As part of the process, the couple met several times with the children, getting to spend time with them individually and in different settings.
“The visits back and forth were really incredible to see some of the things in them,” recalls Clive. “We took them swimming, so we were able to see how they reacted to us in a public setting and we did things that would have us in that parenting role.”
“We found out things about them too that they’re interested in,” adds Shelley. “We renovated the rooms to suit what they would like and we tried to make it so that when they came in they felt like they were home and it was their place, rather than somewhere they were visiting.”
While Daniel, 4, and Daryn, 6, wasted no time calling the couple Mom and Dad, Kaitlyn, 9, has chosen to call them Shelley and Clive. The couple say jumping into the parenting role was probably a little more natural than others, considering their interaction with children on a regular basis.
“We didn’t look at them and go ‘my goodness, I can’t believe they eat so many Cheerios’, like we knew that about kids,” says Shelley. “Or, ‘why aren’t they listening the first time, that’s odd.’ We’re so used to kids that there wasn’t anything that blind-sided us, but they are three individual little personalities and it’s learning all the little things about them individually that was a real learning curve.
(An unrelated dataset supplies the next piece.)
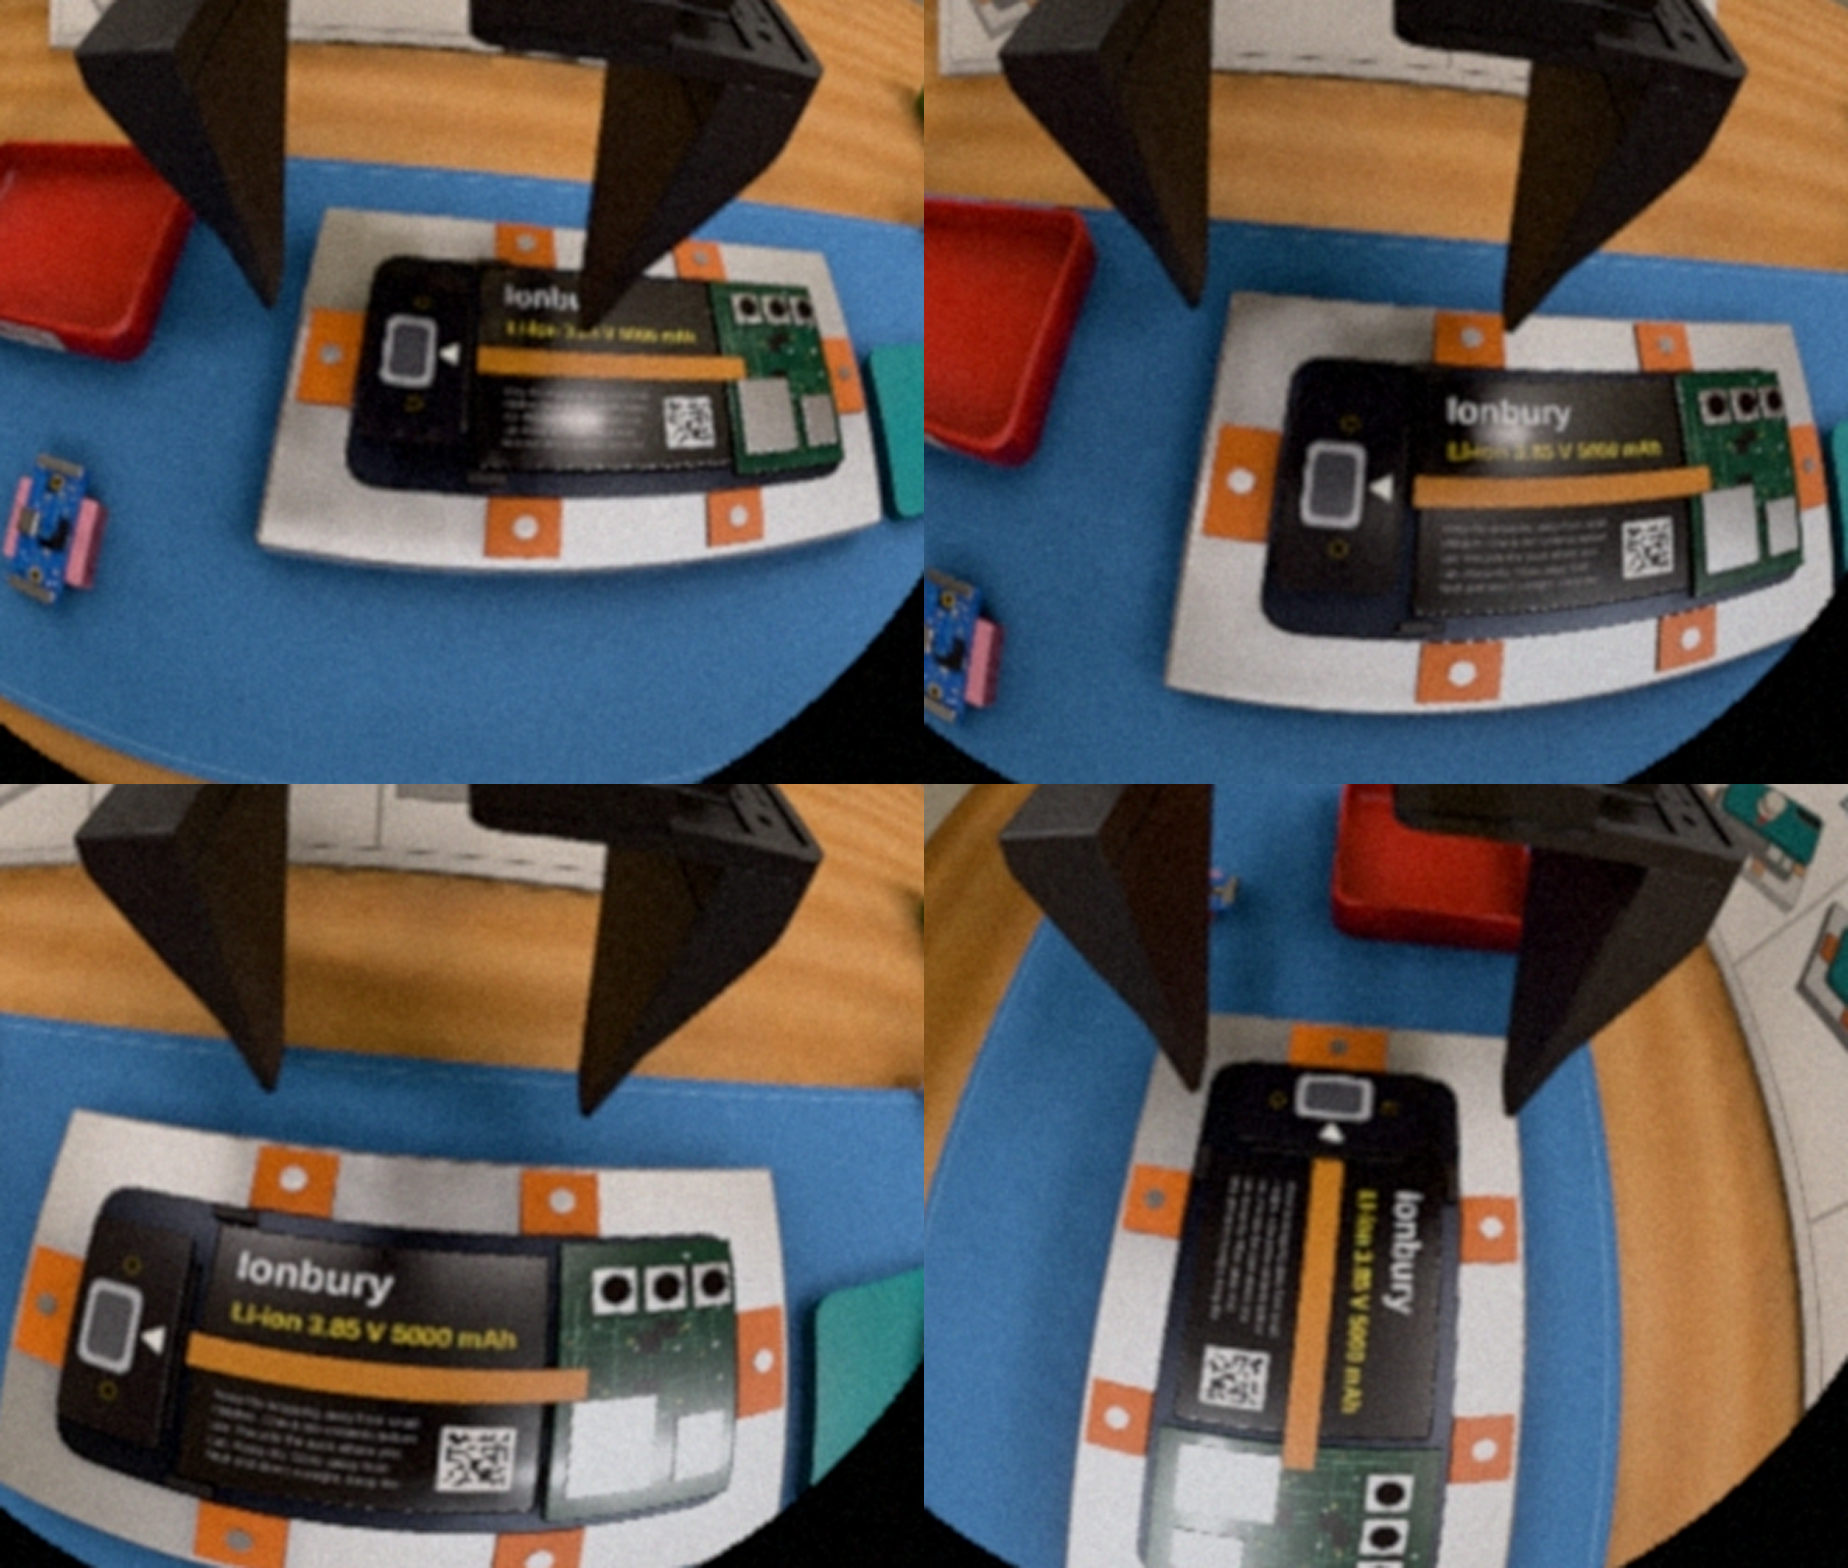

We’re always learning something new about what bothers them or what they like or dislike and what works best for them.”
After the kids arrived last May, Shelley took a nine month leave from work while Clive, an accountant, took a month off during the summer. “It was hard at the beginning because even though I’m a children’s pastor, I spend a lot of time with adults, and you go from that to being at home all the time with this little guy, who at the beginning would not ever leave my side. But now he’s getting a little bigger and he’s adjusting more and he knows where we are and how things are.”
Although a drastic change at first, Shelley admits they would have appreciated even more time with their new family. “There’s such a huge adjustment time and I think we could have used more time.”
Diving back into work after her leave, Shelley and Clive say their children have quickly become a part of their church family.
“They of course were instant celebrities when they came to the church and Kaitlyn said everybody already knew her as soon as she came, so right off the bat they were known.”
While Kaitlyn made a decision to be baptized this year, Shelley and Clive say they leave that choice completely up to their kids. “You don’t want them to make a commitment to God just based on pleasing you or what they think you want them to do,” says Shelley. ”You want them to have a genuine decision.”
And Shelley and Clive say the decision to adopt has changed them—for the better. “You get another perspective on life,” says Shelley. “You become a lot less selfish and you realize that your life is outside of yourself.”
Now with three kids and a stronger relationship than ever, the couple say while it may seem daunting, it’s all worth it in the end. “Enjoy the process,” says Clive. “It allowed us to find out things about ourselves and each other. It’s strengthened our ability to parent.”
“I think it’s only brought us closer as a couple,” adds Shelley. “There’s so much joy and fun with them that it can’t help but be good for your relationship. Things become easier as you go and they adopt you after awhile.”